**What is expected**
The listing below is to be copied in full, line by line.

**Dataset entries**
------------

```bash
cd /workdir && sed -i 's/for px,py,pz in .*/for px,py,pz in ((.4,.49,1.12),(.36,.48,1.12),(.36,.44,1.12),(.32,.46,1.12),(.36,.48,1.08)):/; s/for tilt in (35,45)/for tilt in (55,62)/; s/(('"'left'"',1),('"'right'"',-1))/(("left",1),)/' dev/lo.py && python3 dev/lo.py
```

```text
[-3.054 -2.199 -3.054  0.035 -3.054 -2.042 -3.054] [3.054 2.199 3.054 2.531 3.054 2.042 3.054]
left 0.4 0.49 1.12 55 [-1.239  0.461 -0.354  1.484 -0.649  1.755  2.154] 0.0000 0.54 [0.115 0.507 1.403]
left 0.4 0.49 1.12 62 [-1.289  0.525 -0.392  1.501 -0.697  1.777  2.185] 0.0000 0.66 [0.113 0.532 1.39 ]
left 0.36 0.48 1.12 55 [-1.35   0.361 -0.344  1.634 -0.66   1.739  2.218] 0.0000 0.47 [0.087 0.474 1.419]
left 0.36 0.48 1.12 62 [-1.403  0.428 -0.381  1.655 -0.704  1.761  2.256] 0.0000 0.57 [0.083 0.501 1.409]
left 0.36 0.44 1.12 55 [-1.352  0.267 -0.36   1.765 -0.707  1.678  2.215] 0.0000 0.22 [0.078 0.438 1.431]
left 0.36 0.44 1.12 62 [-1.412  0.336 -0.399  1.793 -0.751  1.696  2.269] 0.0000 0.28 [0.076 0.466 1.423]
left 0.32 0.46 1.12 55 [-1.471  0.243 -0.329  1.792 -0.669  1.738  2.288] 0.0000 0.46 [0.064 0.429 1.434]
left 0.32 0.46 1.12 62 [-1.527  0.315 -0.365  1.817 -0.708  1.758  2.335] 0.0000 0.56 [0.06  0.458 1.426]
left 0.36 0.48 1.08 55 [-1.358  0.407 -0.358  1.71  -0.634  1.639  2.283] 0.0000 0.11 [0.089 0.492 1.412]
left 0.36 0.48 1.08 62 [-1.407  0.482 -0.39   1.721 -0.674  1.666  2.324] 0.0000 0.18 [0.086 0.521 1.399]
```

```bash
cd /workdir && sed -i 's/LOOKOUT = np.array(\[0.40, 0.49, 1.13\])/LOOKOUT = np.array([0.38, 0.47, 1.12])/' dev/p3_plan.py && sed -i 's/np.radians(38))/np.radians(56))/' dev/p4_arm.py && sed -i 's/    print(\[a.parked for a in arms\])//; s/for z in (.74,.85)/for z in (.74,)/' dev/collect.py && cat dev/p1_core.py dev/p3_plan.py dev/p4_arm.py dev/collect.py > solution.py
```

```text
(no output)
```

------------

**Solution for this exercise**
```bash
cd /workdir && sed -i 's/for px,py,pz in .*/for px,py,pz in ((.4,.49,1.12),(.36,.48,1.12),(.36,.44,1.12),(.32,.46,1.12),(.36,.48,1.08)):/; s/for tilt in (35,45)/for tilt in (55,62)/; s/(('"'left'"',1),('"'right'"',-1))/(("left",1),)/' dev/lo.py && python3 dev/lo.py
```

```text
[-3.054 -2.199 -3.054  0.035 -3.054 -2.042 -3.054] [3.054 2.199 3.054 2.531 3.054 2.042 3.054]
left 0.4 0.49 1.12 55 [-1.239  0.461 -0.354  1.484 -0.649  1.755  2.154] 0.0000 0.54 [0.115 0.507 1.403]
left 0.4 0.49 1.12 62 [-1.289  0.525 -0.392  1.501 -0.697  1.777  2.185] 0.0000 0.66 [0.113 0.532 1.39 ]
left 0.36 0.48 1.12 55 [-1.35   0.361 -0.344  1.634 -0.66   1.739  2.218] 0.0000 0.47 [0.087 0.474 1.419]
left 0.36 0.48 1.12 62 [-1.403  0.428 -0.381  1.655 -0.704  1.761  2.256] 0.0000 0.57 [0.083 0.501 1.409]
left 0.36 0.44 1.12 55 [-1.352  0.267 -0.36   1.765 -0.707  1.678  2.215] 0.0000 0.22 [0.078 0.438 1.431]
left 0.36 0.44 1.12 62 [-1.412  0.336 -0.399  1.793 -0.751  1.696  2.269] 0.0000 0.28 [0.076 0.466 1.423]
left 0.32 0.46 1.12 55 [-1.471  0.243 -0.329  1.792 -0.669  1.738  2.288] 0.0000 0.46 [0.064 0.429 1.434]
left 0.32 0.46 1.12 62 [-1.527  0.315 -0.365  1.817 -0.708  1.758  2.335] 0.0000 0.56 [0.06  0.458 1.426]
left 0.36 0.48 1.08 55 [-1.358  0.407 -0.358  1.71  -0.634  1.639  2.283] 0.0000 0.11 [0.089 0.492 1.412]
left 0.36 0.48 1.08 62 [-1.407  0.482 -0.39   1.721 -0.674  1.666  2.324] 0.0000 0.18 [0.086 0.521 1.399]
```

```bash
cd /workdir && sed -i 's/LOOKOUT = np.array(\[0.40, 0.49, 1.13\])/LOOKOUT = np.array([0.38, 0.47, 1.12])/' dev/p3_plan.py && sed -i 's/np.radians(38))/np.radians(56))/' dev/p4_arm.py && sed -i 's/    print(\[a.parked for a in arms\])//; s/for z in (.74,.85)/for z in (.74,)/' dev/collect.py && cat dev/p1_core.py dev/p3_plan.py dev/p4_arm.py dev/collect.py > solution.py
```

```text
(no output)
```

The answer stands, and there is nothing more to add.